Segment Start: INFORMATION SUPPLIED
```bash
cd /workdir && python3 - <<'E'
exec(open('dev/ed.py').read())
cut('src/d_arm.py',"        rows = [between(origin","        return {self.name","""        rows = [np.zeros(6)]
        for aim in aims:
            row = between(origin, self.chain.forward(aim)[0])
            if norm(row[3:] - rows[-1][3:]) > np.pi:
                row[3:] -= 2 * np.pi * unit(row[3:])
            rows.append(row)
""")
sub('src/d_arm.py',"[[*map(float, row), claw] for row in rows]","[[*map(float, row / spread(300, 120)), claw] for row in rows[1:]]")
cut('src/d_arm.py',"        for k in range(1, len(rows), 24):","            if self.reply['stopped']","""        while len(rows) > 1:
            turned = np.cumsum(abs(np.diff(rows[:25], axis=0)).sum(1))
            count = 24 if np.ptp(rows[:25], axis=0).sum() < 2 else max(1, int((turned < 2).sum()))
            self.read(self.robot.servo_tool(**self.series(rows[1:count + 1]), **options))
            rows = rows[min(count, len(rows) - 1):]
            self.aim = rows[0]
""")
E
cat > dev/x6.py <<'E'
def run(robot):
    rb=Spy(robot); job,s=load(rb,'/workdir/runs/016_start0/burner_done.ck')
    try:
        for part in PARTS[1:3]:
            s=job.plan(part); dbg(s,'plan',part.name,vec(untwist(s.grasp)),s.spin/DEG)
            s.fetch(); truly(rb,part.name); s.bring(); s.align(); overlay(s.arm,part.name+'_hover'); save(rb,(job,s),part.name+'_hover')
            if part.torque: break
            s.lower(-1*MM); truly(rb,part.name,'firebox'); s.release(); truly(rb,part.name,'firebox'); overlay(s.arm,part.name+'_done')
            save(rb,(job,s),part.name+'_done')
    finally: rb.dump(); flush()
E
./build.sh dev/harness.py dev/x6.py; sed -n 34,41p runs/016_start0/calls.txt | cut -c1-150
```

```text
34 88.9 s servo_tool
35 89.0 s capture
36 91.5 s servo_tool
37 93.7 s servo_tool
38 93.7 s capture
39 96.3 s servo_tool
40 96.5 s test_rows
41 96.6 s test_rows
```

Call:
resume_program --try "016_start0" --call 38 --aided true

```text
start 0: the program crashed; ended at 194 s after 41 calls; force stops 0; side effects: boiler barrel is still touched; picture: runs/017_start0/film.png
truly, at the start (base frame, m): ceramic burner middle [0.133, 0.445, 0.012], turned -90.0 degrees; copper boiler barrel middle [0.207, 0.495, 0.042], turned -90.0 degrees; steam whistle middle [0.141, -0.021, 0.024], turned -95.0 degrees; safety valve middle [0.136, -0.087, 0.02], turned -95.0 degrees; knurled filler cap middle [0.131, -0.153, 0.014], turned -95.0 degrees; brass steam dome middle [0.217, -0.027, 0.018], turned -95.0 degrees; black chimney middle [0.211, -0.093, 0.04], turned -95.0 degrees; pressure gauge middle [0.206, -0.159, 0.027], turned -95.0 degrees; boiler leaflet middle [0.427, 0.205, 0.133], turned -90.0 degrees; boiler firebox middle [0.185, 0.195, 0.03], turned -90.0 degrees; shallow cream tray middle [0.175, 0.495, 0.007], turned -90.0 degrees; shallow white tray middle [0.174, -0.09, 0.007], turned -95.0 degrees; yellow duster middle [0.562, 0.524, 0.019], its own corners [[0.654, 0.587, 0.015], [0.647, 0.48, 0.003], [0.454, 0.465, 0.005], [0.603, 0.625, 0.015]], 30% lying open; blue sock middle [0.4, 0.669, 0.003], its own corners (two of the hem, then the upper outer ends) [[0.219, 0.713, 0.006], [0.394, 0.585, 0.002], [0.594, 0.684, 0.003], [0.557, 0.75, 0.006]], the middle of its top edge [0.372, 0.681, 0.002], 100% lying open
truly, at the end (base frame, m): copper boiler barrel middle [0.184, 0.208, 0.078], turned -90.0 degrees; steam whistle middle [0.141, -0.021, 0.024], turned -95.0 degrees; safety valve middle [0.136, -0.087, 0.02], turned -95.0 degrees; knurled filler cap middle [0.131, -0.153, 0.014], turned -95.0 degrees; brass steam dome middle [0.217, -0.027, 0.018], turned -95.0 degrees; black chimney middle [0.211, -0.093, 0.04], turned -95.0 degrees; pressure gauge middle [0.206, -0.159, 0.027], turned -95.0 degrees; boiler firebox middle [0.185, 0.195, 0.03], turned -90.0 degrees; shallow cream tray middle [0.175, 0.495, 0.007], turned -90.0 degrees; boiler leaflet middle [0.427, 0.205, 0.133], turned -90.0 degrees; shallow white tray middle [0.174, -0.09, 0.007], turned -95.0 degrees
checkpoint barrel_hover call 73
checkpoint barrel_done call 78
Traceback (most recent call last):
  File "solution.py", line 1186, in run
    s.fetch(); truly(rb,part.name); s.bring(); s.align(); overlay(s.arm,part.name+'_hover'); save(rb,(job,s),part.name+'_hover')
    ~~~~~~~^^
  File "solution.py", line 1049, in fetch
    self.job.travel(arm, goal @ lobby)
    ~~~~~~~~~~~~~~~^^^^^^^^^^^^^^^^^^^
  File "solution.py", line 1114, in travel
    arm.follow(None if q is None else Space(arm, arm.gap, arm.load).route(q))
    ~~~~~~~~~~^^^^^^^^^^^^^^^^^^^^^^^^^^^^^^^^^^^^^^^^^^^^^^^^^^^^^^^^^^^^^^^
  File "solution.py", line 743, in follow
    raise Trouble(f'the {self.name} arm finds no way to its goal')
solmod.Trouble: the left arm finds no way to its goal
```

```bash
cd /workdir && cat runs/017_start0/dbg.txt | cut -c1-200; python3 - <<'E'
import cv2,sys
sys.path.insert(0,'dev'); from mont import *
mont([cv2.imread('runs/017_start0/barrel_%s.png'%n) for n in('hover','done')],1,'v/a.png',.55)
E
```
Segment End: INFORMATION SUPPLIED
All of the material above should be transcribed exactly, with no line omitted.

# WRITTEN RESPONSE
```bash
cd /workdir && python3 - <<'E'
exec(open('dev/ed.py').read())
cut('src/d_arm.py',"        rows = [between(origin","        return {self.name","""        rows = [np.zeros(6)]
        for aim in aims:
            row = between(origin, self.chain.forward(aim)[0])
            if norm(row[3:] - rows[-1][3:]) > np.pi:
                row[3:] -= 2 * np.pi * unit(row[3:])
            rows.append(row)
""")
sub('src/d_arm.py',"[[*map(float, row), claw] for row in rows]","[[*map(float, row / spread(300, 120)), claw] for row in rows[1:]]")
cut('src/d_arm.py',"        for k in range(1, len(rows), 24):","            if self.reply['stopped']","""        while len(rows) > 1:
            turned = np.cumsum(abs(np.diff(rows[:25], axis=0)).sum(1))
            count = 24 if np.ptp(rows[:25], axis=0).sum() < 2 else max(1, int((turned < 2).sum()))
            self.read(self.robot.servo_tool(**self.series(rows[1:count + 1]), **options))
            rows = rows[min(count, len(rows) - 1):]
            self.aim = rows[0]
""")
E
cat > dev/x6.py <<'E'
def run(robot):
    rb=Spy(robot); job,s=load(rb,'/workdir/runs/016_start0/burner_done.ck')
    try:
        for part in PARTS[1:3]:
            s=job.plan(part); dbg(s,'plan',part.name,vec(untwist(s.grasp)),s.spin/DEG)
            s.fetch(); truly(rb,part.name); s.bring(); s.align(); overlay(s.arm,part.name+'_hover'); save(rb,(job,s),part.name+'_hover')
            if part.torque: break
            s.lower(-1*MM); truly(rb,part.name,'firebox'); s.release(); truly(rb,part.name,'firebox'); overlay(s.arm,part.name+'_done')
            save(rb,(job,s),part.name+'_done')
    finally: rb.dump(); flush()
E
./build.sh dev/harness.py dev/x6.py; sed -n 34,41p runs/016_start0/calls.txt | cut -c1-150
```

```text
34 88.9 s servo_tool
35 89.0 s capture
36 91.5 s servo_tool
37 93.7 s servo_tool
38 93.7 s capture
39 96.3 s servo_tool
40 96.5 s test_rows
41 96.6 s test_rows
```

Call:
resume_program --try "016_start0" --call 38 --aided true

```text
start 0: the program crashed; ended at 194 s after 41 calls; force stops 0; side effects: boiler barrel is still touched; picture: runs/017_start0/film.png
truly, at the start (base frame, m): ceramic burner middle [0.133, 0.445, 0.012], turned -90.0 degrees; copper boiler barrel middle [0.207, 0.495, 0.042], turned -90.0 degrees; steam whistle middle [0.141, -0.021, 0.024], turned -95.0 degrees; safety valve middle [0.136, -0.087, 0.02], turned -95.0 degrees; knurled filler cap middle [0.131, -0.153, 0.014], turned -95.0 degrees; brass steam dome middle [0.217, -0.027, 0.018], turned -95.0 degrees; black chimney middle [0.211, -0.093, 0.04], turned -95.0 degrees; pressure gauge middle [0.206, -0.159, 0.027], turned -95.0 degrees; boiler leaflet middle [0.427, 0.205, 0.133], turned -90.0 degrees; boiler firebox middle [0.185, 0.195, 0.03], turned -90.0 degrees; shallow cream tray middle [0.175, 0.495, 0.007], turned -90.0 degrees; shallow white tray middle [0.174, -0.09, 0.007], turned -95.0 degrees; yellow duster middle [0.562, 0.524, 0.019], its own corners [[0.654, 0.587, 0.015], [0.647, 0.48, 0.003], [0.454, 0.465, 0.005], [0.603, 0.625, 0.015]], 30% lying open; blue sock middle [0.4, 0.669, 0.003], its own corners (two of the hem, then the upper outer ends) [[0.219, 0.713, 0.006], [0.394, 0.585, 0.002], [0.594, 0.684, 0.003], [0.557, 0.75, 0.006]], the middle of its top edge [0.372, 0.681, 0.002], 100% lying open
truly, at the end (base frame, m): copper boiler barrel middle [0.184, 0.208, 0.078], turned -90.0 degrees; steam whistle middle [0.141, -0.021, 0.024], turned -95.0 degrees; safety valve middle [0.136, -0.087, 0.02], turned -95.0 degrees; knurled filler cap middle [0.131, -0.153, 0.014], turned -95.0 degrees; brass steam dome middle [0.217, -0.027, 0.018], turned -95.0 degrees; black chimney middle [0.211, -0.093, 0.04], turned -95.0 degrees; pressure gauge middle [0.206, -0.159, 0.027], turned -95.0 degrees; boiler firebox middle [0.185, 0.195, 0.03], turned -90.0 degrees; shallow cream tray middle [0.175, 0.495, 0.007], turned -90.0 degrees; boiler leaflet middle [0.427, 0.205, 0.133], turned -90.0 degrees; shallow white tray middle [0.174, -0.09, 0.007], turned -95.0 degrees
checkpoint barrel_hover call 73
checkpoint barrel_done call 78
Traceback (most recent call last):
  File "solution.py", line 1186, in run
    s.fetch(); truly(rb,part.name); s.bring(); s.align(); overlay(s.arm,part.name+'_hover'); save(rb,(job,s),part.name+'_hover')
    ~~~~~~~^^
  File "solution.py", line 1049, in fetch
    self.job.travel(arm, goal @ lobby)
    ~~~~~~~~~~~~~~~^^^^^^^^^^^^^^^^^^^
  File "solution.py", line 1114, in travel
    arm.follow(None if q is None else Space(arm, arm.gap, arm.load).route(q))
    ~~~~~~~~~~^^^^^^^^^^^^^^^^^^^^^^^^^^^^^^^^^^^^^^^^^^^^^^^^^^^^^^^^^^^^^^^
  File "solution.py", line 743, in follow
    raise Trouble(f'the {self.name} arm finds no way to its goal')
solmod.Trouble: the left arm finds no way to its goal
```

```bash
cd /workdir && cat runs/017_start0/dbg.txt | cut -c1-200; python3 - <<'E'
import cv2,sys
sys.path.insert(0,'dev'); from mont import *
mont([cv2.imread('runs/017_start0/barrel_%s.png'%n) for n in('hover','done')],1,'v/a.png',.55)
E
```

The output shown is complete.